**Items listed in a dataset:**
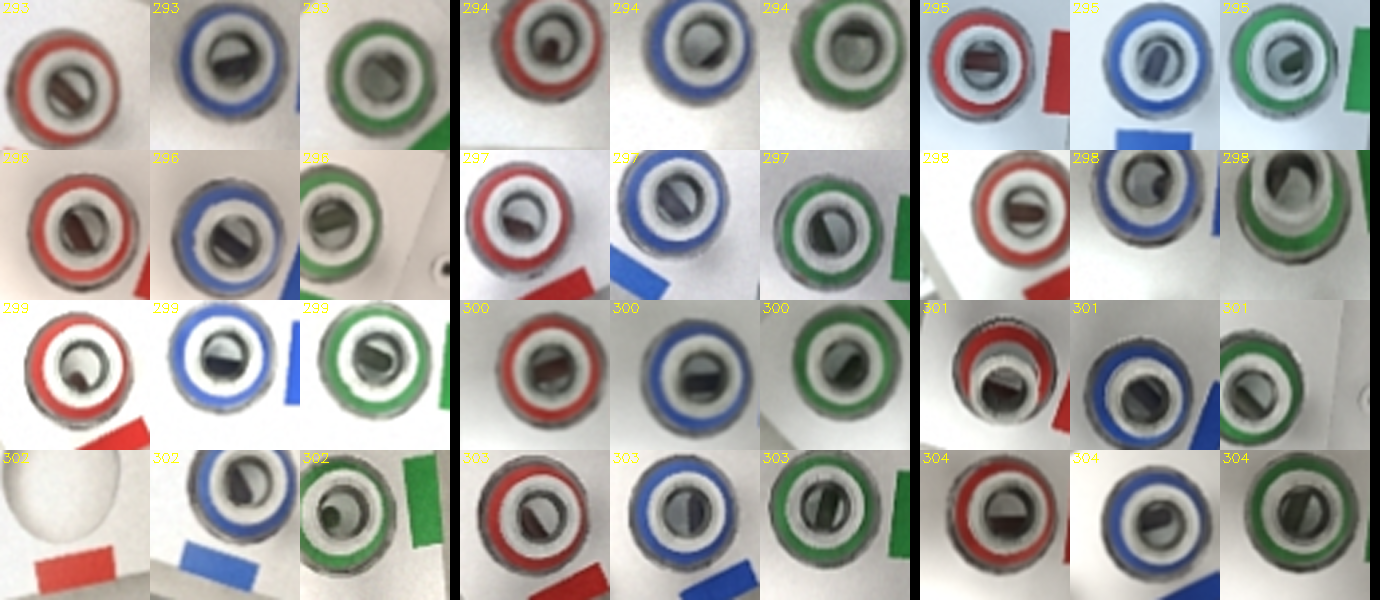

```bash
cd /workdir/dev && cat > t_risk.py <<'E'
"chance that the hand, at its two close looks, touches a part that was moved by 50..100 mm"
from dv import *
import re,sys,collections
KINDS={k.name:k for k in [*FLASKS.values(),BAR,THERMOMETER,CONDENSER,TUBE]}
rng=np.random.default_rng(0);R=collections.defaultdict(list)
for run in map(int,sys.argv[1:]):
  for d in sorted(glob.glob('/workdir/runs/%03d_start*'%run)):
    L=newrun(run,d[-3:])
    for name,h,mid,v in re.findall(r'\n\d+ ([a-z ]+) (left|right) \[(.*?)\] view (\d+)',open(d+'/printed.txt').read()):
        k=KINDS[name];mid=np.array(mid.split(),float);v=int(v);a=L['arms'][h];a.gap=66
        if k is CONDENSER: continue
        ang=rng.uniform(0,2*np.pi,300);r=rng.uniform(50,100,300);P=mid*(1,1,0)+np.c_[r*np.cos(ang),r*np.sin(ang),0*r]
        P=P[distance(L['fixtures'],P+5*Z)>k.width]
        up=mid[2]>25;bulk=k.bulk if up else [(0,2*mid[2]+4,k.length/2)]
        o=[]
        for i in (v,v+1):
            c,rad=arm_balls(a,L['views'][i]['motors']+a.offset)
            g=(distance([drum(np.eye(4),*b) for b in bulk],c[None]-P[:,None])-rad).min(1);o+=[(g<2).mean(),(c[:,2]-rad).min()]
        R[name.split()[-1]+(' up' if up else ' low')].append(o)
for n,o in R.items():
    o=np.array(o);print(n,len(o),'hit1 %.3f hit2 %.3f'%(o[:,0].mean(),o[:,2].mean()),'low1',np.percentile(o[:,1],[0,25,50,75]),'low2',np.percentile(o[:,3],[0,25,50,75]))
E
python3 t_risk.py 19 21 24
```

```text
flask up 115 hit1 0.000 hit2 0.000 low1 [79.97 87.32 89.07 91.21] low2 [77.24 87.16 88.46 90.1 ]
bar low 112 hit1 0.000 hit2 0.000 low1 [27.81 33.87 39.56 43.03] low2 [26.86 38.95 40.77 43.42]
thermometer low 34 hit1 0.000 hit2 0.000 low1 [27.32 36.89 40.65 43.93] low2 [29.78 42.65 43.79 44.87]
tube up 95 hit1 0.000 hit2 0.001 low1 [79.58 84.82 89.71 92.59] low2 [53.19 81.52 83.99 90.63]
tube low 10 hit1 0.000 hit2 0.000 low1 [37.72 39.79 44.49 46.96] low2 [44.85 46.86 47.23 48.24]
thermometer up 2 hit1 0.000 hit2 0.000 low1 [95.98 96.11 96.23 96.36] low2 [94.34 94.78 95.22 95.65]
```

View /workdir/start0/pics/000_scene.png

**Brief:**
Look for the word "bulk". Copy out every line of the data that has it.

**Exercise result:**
        up=mid[2]>25;bulk=k.bulk if up else [(0,2*mid[2]+4,k.length/2)]
            g=(distance([drum(np.eye(4),*b) for b in bulk],c[None]-P[:,None])-rad).min(1);o+=[(g<2).mean(),(c[:,2]-rad).min()]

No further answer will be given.